Yet, in 2020, there was a sudden change – plastic production started to go down. The decrease was mostly from the European market.

We’ve now become more aware that the use of plastic is harmful to our planet. As the value proposition of plastic cannot be easily replicated, we are looking for alternatives to improve its circularity and replacing part of it with easier-to-recycle materials such as glass, aluminium and paper. New bioplastics are also seeing the light of day.

What will be the future of packaging? How will we achieve shifting to a more ecological solution? Which solutions are the most credible ones?

Towards plastic circularity
As plastic has become a central material for packaging and as it is hard to replace, the most straightforward option would be to improve its circularity. By redesigning and rethinking packages in the first place, they could be easier to collect and recycle.

In 2020, 10.2 million tonnes of plastic were sent to recycling facilities globally. Yet, 93 per cent of the global polymer demand is virgin plastic. The rest are mostly plastics recycled mechanically. The process of mechanical recycling itself does not suffice a total shift into circularity, as it is more expensive than virgin plastic while having fewer applications. To compensate for this lack of efficiency, the industry has been investing in molecular recycling, also known as advanced recycling. This method is commonly breaking down and purifying plastic waste to make it odourless, colourless and deprived of contaminants. In other words, advanced recycling is looking for a solution to make a virgin-like resin. The process is achieved by using chemicals, pyrolysis or other non-chemical substitutes.

The use of advanced recycling is expected to grow to become up to 10 per cent of the annual plastic use by 2040. Yet, one question mark remains. Is advanced recycling really sustainable? This process can be very consuming in terms of energy or very polluting in terms of chemicals used in the process. In the following years, the sector will require a considerable investment and its sustainability would have to be evaluated.

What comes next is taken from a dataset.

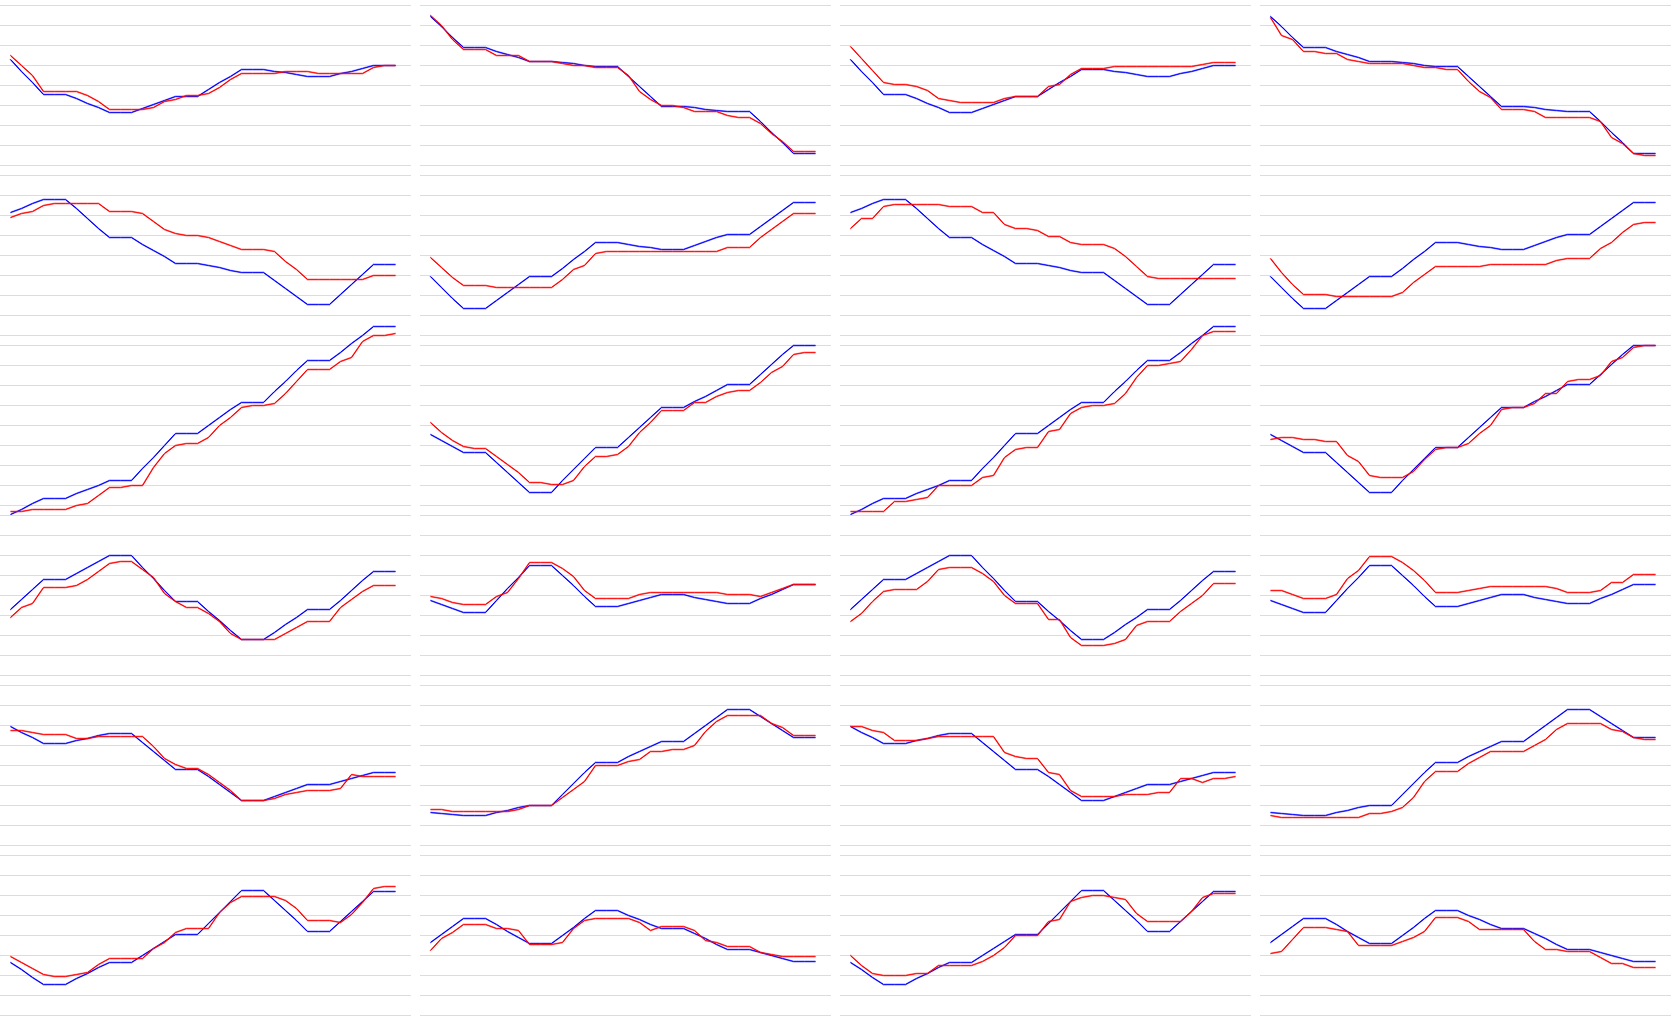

Substitutes to plastic: The outsiders
While the plastic industry struggles to close its circularity loop, three other sustainable options are available in the packaging industry: glass, aluminium and paper.

Unlike plastic which is a pretty young invention in the history of humankind, glass was discovered centuries ago. The first hollow glass container was created by the Egyptians in 1500 B.C. Its use was highly democratised during the Roman Empire, with the invention of the blowpipe. It was the beginning of glass as we know it today.

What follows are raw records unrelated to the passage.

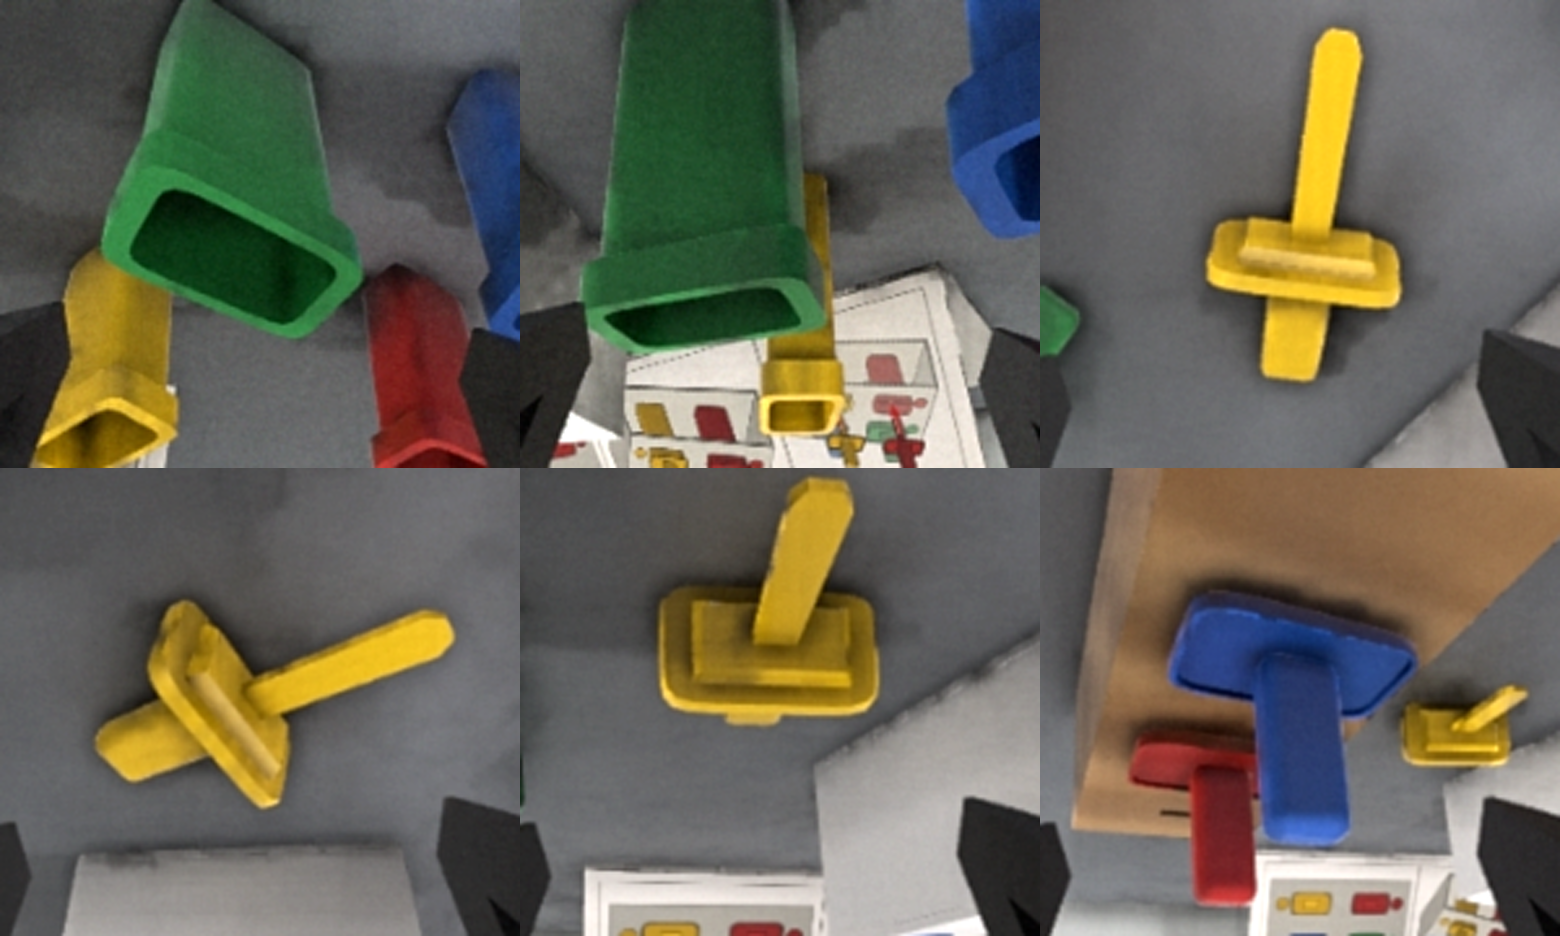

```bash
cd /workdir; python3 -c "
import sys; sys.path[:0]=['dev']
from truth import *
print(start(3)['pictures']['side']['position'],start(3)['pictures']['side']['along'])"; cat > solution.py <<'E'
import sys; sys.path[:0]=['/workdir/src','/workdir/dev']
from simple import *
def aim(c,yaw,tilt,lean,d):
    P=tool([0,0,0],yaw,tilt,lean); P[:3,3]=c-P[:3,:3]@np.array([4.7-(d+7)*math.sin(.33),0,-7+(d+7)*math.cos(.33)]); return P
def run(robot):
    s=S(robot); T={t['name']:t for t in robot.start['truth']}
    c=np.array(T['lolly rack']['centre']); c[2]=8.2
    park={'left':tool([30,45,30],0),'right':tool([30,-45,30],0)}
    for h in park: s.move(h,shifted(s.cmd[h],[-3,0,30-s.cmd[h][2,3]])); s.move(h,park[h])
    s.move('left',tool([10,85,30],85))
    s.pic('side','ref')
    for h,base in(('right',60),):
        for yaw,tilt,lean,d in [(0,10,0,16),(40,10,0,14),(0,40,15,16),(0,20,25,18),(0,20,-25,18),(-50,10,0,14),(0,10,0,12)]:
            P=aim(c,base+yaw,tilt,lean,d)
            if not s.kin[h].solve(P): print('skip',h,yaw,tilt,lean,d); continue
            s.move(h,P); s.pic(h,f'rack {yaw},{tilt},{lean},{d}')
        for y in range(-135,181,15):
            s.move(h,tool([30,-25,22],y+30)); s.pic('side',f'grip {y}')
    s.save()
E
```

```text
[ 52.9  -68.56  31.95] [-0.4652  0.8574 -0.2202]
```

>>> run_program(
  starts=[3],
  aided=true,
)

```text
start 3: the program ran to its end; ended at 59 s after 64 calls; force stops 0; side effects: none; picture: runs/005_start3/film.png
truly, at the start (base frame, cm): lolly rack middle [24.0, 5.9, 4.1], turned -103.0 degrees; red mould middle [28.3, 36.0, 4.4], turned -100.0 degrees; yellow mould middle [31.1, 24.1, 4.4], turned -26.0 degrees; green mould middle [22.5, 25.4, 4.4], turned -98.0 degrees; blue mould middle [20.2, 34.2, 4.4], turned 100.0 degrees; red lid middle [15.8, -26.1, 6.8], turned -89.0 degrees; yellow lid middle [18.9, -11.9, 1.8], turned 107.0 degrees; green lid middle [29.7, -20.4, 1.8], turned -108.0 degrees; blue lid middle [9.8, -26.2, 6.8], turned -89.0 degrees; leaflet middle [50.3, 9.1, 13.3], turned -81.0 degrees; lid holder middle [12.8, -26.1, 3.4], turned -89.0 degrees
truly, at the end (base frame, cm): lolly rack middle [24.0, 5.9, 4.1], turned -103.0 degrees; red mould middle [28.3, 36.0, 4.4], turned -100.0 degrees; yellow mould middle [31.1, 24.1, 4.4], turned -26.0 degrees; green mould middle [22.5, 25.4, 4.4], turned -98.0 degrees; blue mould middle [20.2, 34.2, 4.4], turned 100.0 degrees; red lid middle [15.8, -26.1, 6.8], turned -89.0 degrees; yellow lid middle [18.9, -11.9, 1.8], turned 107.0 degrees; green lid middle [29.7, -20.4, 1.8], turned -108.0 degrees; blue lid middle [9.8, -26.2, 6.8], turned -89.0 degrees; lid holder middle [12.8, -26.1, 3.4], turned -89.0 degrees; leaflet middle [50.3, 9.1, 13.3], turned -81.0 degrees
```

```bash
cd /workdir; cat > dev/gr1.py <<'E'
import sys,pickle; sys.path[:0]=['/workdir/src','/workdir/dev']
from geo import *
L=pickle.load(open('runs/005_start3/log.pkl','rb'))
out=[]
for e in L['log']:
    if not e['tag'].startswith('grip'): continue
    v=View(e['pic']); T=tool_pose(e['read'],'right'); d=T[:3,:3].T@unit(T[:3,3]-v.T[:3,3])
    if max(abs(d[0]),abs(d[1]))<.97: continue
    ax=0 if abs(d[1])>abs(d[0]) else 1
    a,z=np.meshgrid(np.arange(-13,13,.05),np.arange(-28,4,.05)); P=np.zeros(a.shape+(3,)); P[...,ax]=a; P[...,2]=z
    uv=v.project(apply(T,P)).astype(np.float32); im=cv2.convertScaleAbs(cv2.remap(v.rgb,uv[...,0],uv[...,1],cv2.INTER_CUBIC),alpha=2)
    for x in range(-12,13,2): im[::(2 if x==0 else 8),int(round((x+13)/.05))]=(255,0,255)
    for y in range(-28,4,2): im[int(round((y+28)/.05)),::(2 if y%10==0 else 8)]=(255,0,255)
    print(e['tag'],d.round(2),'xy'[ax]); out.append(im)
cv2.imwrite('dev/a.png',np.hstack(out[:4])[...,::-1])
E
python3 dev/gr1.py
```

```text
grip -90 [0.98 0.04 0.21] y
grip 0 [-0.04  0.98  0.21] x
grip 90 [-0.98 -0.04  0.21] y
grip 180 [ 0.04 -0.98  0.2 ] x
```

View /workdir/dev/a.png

Glass is a simple material, yet it has many great properties. It is infinitely recyclable without loss of material, it is odourless and thus infinitely reusable. Its circularity loop has been closed long ago. At the the end of the 19th century, the first milk glass bottle was patented and along with it emerged milkmen.

They would come to one’s door, bring fresh milk in the morning and take empty bottles to reuse. It was a simple circular economy. We actually stopped using this closed loop with the appearance of refrigerators in the 30s. It is only now that we are getting back to its simplicity with the apparition of bulk stores. Glass still has a significant share in the packaging industry with a market size of over $50bn.

While glass is often seen as a viable sustainable option, its recycling is more expensive and less ecological than the one of aluminium. Due to the weight of glass, emissions of transporting and cooling cans are 35 per cent to 49 per cent lower than the one of glass bottles. For this reason, since the 80s, the secondary market of recycled aluminium has been growing. As a result, almost 75 per cent of aluminium ever produced globally is still in use today. Aluminium cans on the market today contain 73 per cent of recycled content, which is 12 times more than PET and three times more than glass.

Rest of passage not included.